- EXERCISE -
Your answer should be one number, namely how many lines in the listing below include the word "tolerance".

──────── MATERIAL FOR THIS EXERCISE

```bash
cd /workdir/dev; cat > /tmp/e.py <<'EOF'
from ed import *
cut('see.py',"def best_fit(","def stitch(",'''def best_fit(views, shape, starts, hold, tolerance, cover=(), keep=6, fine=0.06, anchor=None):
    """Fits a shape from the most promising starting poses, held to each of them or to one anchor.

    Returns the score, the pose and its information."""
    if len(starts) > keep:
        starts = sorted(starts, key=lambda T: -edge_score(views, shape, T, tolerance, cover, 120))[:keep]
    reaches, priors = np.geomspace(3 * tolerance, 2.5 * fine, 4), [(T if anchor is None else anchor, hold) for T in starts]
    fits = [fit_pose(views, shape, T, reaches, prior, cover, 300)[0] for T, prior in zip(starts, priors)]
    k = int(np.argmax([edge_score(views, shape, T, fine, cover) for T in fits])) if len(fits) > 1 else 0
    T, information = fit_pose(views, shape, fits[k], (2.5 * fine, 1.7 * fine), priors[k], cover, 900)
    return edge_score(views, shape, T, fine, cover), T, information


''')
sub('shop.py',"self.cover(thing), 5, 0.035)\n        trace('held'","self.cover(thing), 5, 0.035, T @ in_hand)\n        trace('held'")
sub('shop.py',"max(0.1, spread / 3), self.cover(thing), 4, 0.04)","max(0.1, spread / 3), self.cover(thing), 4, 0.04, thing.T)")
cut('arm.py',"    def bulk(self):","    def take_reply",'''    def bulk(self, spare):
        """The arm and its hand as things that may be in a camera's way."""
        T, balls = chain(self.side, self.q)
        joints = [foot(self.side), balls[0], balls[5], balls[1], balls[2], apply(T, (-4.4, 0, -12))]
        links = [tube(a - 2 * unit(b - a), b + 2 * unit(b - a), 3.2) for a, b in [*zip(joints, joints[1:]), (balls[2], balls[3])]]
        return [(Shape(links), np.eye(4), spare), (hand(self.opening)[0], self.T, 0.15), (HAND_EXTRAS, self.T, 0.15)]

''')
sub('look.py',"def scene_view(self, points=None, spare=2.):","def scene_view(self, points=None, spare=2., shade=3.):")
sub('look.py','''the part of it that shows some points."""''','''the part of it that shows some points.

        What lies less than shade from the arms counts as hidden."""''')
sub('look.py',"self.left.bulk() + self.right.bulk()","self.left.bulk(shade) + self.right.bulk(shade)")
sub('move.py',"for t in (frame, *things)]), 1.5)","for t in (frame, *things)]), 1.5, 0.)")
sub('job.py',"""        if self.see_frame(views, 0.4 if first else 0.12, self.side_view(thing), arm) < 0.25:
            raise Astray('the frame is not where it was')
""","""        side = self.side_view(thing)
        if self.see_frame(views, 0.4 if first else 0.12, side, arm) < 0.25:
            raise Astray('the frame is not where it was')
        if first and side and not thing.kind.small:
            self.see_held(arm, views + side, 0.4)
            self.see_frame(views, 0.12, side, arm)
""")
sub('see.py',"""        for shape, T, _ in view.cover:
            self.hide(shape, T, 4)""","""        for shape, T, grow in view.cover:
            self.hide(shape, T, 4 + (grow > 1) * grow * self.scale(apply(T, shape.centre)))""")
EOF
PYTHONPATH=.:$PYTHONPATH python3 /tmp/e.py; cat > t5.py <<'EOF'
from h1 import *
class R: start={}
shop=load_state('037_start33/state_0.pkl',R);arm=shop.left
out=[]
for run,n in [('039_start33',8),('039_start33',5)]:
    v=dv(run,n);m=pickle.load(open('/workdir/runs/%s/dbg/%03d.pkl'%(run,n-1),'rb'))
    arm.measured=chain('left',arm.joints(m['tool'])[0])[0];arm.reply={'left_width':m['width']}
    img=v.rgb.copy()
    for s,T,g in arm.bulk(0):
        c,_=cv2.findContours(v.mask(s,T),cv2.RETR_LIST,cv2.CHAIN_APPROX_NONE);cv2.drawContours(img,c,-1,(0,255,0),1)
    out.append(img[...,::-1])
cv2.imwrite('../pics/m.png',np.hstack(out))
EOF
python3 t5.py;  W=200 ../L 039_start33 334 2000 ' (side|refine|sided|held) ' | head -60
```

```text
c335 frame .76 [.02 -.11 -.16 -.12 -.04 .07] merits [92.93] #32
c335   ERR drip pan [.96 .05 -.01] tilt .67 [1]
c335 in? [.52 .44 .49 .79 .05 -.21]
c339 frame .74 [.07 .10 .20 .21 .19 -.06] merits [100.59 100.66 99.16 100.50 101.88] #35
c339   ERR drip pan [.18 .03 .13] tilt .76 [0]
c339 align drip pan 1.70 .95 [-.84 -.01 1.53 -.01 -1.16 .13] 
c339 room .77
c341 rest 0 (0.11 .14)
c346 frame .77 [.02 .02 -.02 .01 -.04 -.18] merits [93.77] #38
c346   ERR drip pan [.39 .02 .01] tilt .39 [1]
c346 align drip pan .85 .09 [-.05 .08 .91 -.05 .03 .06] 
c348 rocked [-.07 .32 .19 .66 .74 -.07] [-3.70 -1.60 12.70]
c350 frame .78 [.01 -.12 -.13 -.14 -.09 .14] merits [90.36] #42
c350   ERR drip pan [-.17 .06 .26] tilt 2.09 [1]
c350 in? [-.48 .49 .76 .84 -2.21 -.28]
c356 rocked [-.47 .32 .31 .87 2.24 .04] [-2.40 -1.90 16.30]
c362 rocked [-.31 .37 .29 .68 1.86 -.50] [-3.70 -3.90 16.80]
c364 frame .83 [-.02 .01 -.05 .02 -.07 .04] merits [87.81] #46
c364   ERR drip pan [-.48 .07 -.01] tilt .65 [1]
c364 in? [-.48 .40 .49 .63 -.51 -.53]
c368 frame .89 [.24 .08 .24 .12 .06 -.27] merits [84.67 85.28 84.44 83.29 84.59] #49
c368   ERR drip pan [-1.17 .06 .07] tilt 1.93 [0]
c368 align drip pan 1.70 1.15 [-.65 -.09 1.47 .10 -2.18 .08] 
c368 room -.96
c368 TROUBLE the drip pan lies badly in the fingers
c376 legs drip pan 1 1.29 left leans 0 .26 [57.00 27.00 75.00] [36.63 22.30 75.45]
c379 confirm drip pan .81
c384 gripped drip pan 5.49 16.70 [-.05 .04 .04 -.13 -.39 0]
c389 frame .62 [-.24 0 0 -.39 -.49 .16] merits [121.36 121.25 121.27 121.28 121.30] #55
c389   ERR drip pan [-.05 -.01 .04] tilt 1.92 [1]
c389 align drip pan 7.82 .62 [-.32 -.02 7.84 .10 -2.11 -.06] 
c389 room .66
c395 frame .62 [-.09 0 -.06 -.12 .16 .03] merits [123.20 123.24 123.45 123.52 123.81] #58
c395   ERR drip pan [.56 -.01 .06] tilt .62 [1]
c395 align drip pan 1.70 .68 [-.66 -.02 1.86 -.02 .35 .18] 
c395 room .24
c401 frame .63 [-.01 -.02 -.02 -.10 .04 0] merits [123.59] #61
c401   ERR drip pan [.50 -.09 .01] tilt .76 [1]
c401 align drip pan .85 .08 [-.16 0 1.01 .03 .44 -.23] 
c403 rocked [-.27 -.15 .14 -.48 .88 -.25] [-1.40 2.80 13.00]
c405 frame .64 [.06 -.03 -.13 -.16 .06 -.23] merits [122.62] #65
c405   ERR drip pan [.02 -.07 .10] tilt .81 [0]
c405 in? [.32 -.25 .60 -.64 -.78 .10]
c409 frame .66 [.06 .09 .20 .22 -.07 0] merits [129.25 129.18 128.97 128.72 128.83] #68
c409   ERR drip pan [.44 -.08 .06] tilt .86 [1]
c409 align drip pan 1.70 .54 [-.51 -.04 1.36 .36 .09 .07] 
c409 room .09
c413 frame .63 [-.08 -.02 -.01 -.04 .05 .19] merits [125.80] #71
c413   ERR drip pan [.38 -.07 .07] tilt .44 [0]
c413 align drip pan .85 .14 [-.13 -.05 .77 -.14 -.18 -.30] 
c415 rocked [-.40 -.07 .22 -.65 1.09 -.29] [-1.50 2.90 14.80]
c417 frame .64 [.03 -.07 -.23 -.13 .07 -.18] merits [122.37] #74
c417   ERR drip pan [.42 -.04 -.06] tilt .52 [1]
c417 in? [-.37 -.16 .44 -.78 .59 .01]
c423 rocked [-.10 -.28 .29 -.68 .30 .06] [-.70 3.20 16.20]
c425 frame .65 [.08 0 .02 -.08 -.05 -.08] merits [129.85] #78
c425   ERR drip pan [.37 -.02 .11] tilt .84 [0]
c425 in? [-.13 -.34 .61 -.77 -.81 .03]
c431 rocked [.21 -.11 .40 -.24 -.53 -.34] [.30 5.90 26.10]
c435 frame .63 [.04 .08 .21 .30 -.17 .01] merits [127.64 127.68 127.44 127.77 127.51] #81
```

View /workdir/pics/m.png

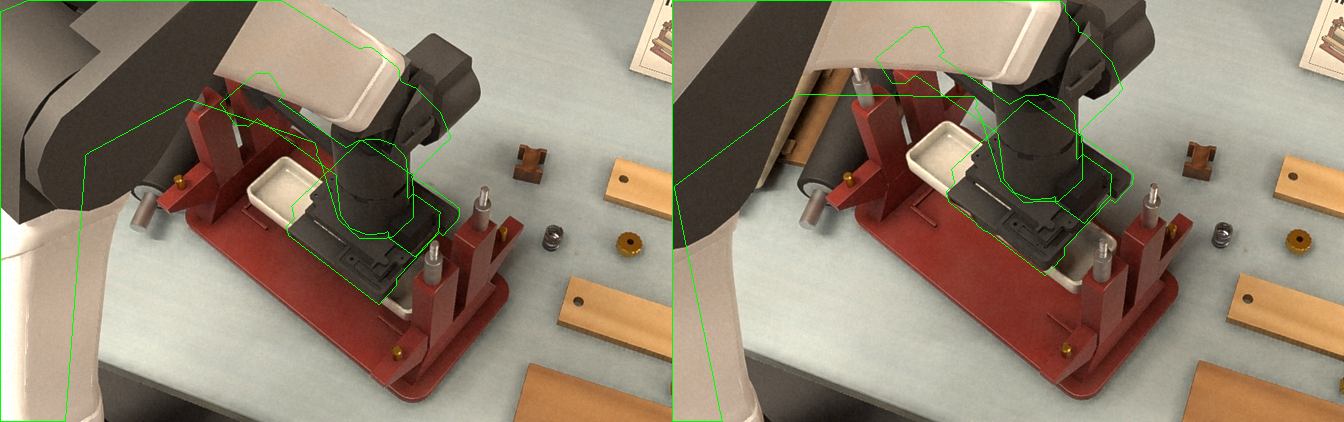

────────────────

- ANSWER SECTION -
3